Stock Market Scams: The Madoff Case

The crypto world isn’t the only investment space filled with potential scams or losses. In fact, all investment types are susceptible to these sorts of issues. Of course, the pros of investment in general are in potential returns. But the cons are in the dangers that lurk in this world. Among the most popular investment choices is the stock market, which has also been subject to many scams or suspected scams in the past. One of the most widely recognized cases was the Bernie Madoff incident.

Bernie Madoff
Bernie Madoff

Bernard Madoff, born in 1938, was once a renowned financial advisor and investor. He ran his own company for decades as a frontrunner in the stock market. In 2008, however, it was revealed that his success was based on a massive Ponzi scheme which had gone unnoticed for decades. The scheme involved siphoning funds from thousands of investors and using those funds to make payments to other investors, while Madoff kept an undisclosed portion for himself. His estimated losses affected more than 4,800 investors who lost billions of dollars.

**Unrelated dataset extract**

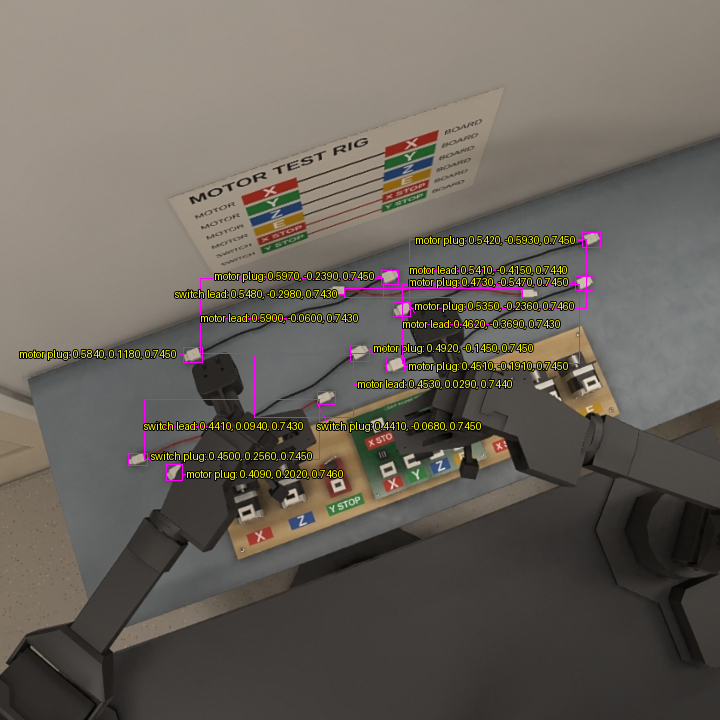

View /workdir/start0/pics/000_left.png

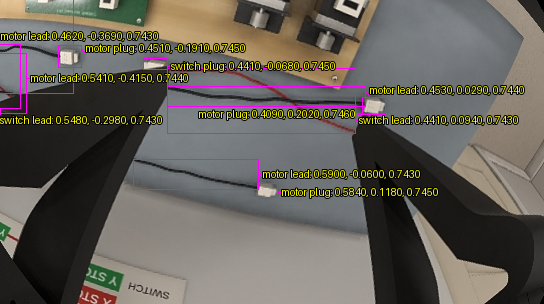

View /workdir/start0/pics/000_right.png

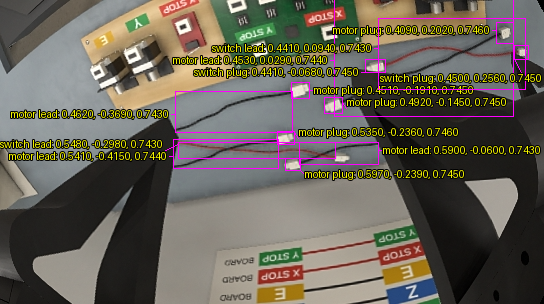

This scheme was not easily discovered as Madoff had manipulated the documents and falsified the records to create a false illusion of success. In 2009, he pleaded guilty to all counts and was sentenced to 150 years in federal prison. Madoff’s actions were damaging to the stock market and, by extension, other investors. His scheme demonstrated how vulnerable even the most regulated of investments can be to fraud and corruption. His high-profile case warns all investors that they should always take the proper steps to protect their investments.

Suspected Scams: The Adani Group Case

The trading business is also filled with many examples of suspected scams. One such example is the Adani Group. The Adani Group has been the target of multiple allegations of large-scale scamming, fraud and corruption over the past few years. In April 2017, the Central Bureau of Investigation (CBI) filed a case against Adani Group companies for alleged irregularities in the import of power equipment from Indonesia. The CBI alleged that the Adani Group had indulged in fraudulent and corrupt practices to acquire special permission from the Reserve Bank of India (RBI) for the import of Indonesian coal.

In 2018, an Indian news outlet alleged that the Adani Group had fraudulently gained access to public land and resources for their projects in the state of Gujarat. The report claimed that the group had colluded with public officials to secure the rights for land and resources at a fraction of their actual market value. All this began taking toll on Adani Group’s reputation and investors’ trust. Their market value was especially impacted by Hindenburg Research’s accusations of stock manipulation as well as accounting fraud.

Adani
NEW DELHI, INDIA – FEBRUARY 25: Chairman and founder of the Adani Group Gautam Adani seen during the News18 Rising India Summit on February 25, 2019 in New Delhi, India. | Sanjeev Verma/Hindustan Times via Getty Images

The Adani Group has denied all allegations of fraud and corruption, stating that they have not indulged in any wrongdoing. The group has also stated that the allegations are politically motivated and have been made to damage their reputation. This case yet again goes to show that accusation scams are common in the trading world. But it is vital for investors to be able to distinguish genuine scams from the rest. This is one of the biggest cons of investment but the pros outweigh the downsides by far, due to the high margins they can yield. Especially if you are willing to be cautious and prepared.

In conclusion, DeFi and centralized finance both have their advantages and disadvantages. While DeFi offers the promise of decentralization and democratization of financial systems, centralized finance is often seen as more stable and reliable. It is likely that both will coexist in the years to come. However, it is important to remember that DeFi is still in its early stages, and there are many challenges that need to be addressed before it can become mainstream.